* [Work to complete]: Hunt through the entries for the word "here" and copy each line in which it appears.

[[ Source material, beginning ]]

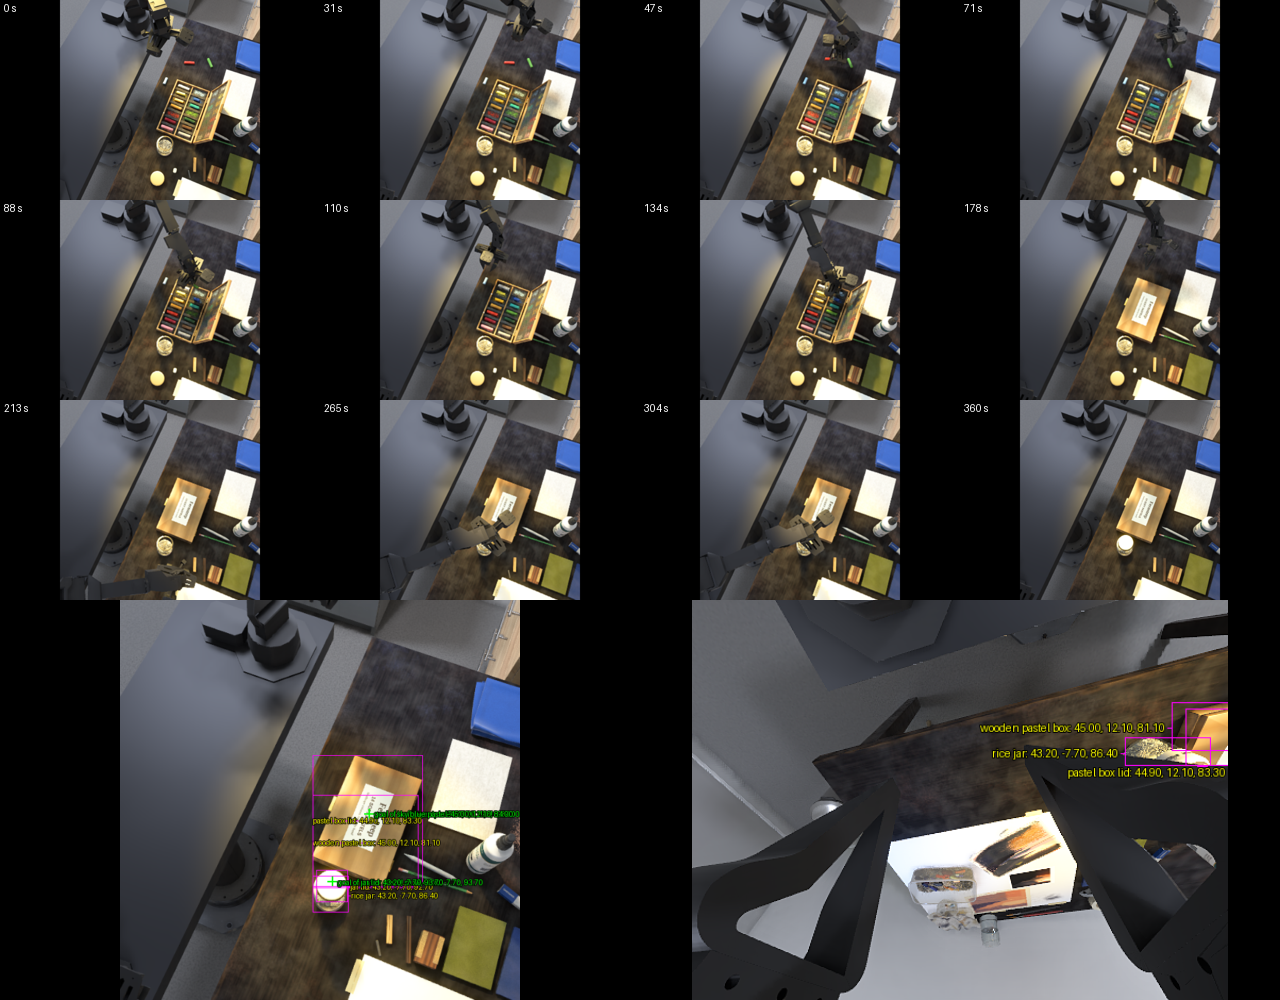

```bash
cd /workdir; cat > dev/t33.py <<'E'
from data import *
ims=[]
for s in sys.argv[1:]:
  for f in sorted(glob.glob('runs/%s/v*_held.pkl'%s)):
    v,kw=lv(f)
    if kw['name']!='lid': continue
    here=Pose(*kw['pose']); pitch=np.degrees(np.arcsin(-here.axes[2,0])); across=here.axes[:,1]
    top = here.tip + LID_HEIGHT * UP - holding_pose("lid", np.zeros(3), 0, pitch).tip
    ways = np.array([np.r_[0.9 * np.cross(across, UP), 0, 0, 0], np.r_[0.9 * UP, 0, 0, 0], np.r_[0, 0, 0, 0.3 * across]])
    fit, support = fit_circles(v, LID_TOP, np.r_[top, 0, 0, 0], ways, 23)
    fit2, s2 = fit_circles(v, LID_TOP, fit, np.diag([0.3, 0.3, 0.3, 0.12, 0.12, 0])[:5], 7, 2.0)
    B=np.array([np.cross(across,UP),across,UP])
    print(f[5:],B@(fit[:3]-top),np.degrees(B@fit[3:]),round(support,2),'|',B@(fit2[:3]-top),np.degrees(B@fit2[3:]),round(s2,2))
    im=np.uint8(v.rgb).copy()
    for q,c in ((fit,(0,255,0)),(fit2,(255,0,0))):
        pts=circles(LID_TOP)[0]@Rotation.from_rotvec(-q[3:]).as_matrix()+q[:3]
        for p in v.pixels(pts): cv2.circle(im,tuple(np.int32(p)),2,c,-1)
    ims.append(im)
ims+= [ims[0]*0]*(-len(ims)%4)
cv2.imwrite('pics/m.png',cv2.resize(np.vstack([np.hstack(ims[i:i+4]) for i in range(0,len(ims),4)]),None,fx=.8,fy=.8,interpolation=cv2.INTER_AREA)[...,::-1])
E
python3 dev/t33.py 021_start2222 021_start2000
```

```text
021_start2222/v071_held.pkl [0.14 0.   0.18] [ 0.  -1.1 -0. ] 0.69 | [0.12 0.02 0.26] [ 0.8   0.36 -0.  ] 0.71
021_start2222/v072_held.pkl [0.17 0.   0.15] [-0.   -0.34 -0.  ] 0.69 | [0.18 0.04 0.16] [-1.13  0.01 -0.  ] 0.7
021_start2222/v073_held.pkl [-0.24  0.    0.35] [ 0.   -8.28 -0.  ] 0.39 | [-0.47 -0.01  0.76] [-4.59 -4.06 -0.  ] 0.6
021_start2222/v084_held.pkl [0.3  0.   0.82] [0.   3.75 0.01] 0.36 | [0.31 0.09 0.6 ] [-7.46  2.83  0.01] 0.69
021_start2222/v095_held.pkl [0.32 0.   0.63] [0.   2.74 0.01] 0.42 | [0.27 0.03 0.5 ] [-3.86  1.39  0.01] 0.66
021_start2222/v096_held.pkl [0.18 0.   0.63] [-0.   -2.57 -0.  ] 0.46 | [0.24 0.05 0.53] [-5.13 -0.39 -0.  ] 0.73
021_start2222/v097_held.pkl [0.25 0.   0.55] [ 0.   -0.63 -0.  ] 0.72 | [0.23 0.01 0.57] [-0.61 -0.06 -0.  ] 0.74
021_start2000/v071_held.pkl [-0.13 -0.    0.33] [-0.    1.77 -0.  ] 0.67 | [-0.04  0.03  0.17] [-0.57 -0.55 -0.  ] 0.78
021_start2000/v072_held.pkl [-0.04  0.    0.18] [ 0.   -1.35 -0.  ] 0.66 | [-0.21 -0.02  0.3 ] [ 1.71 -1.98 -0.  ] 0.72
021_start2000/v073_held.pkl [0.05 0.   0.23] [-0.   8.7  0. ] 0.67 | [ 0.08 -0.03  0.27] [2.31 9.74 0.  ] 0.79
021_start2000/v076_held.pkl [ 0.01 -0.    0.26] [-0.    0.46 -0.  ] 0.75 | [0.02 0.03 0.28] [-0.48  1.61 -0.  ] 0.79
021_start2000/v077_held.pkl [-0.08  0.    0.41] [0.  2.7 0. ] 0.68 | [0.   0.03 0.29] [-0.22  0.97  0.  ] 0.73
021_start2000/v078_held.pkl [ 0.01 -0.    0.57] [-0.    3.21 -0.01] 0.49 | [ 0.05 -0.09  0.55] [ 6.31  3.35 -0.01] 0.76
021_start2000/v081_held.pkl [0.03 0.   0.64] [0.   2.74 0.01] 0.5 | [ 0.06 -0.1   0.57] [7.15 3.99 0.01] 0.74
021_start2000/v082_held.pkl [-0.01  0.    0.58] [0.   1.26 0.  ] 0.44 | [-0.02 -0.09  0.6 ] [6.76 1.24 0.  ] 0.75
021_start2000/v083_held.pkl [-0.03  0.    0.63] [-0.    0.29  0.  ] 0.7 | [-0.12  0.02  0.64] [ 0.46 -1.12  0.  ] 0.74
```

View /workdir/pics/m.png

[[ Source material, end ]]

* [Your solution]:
    here=Pose(*kw['pose']); pitch=np.degrees(np.arcsin(-here.axes[2,0])); across=here.axes[:,1]
    top = here.tip + LID_HEIGHT * UP - holding_pose("lid", np.zeros(3), 0, pitch).tip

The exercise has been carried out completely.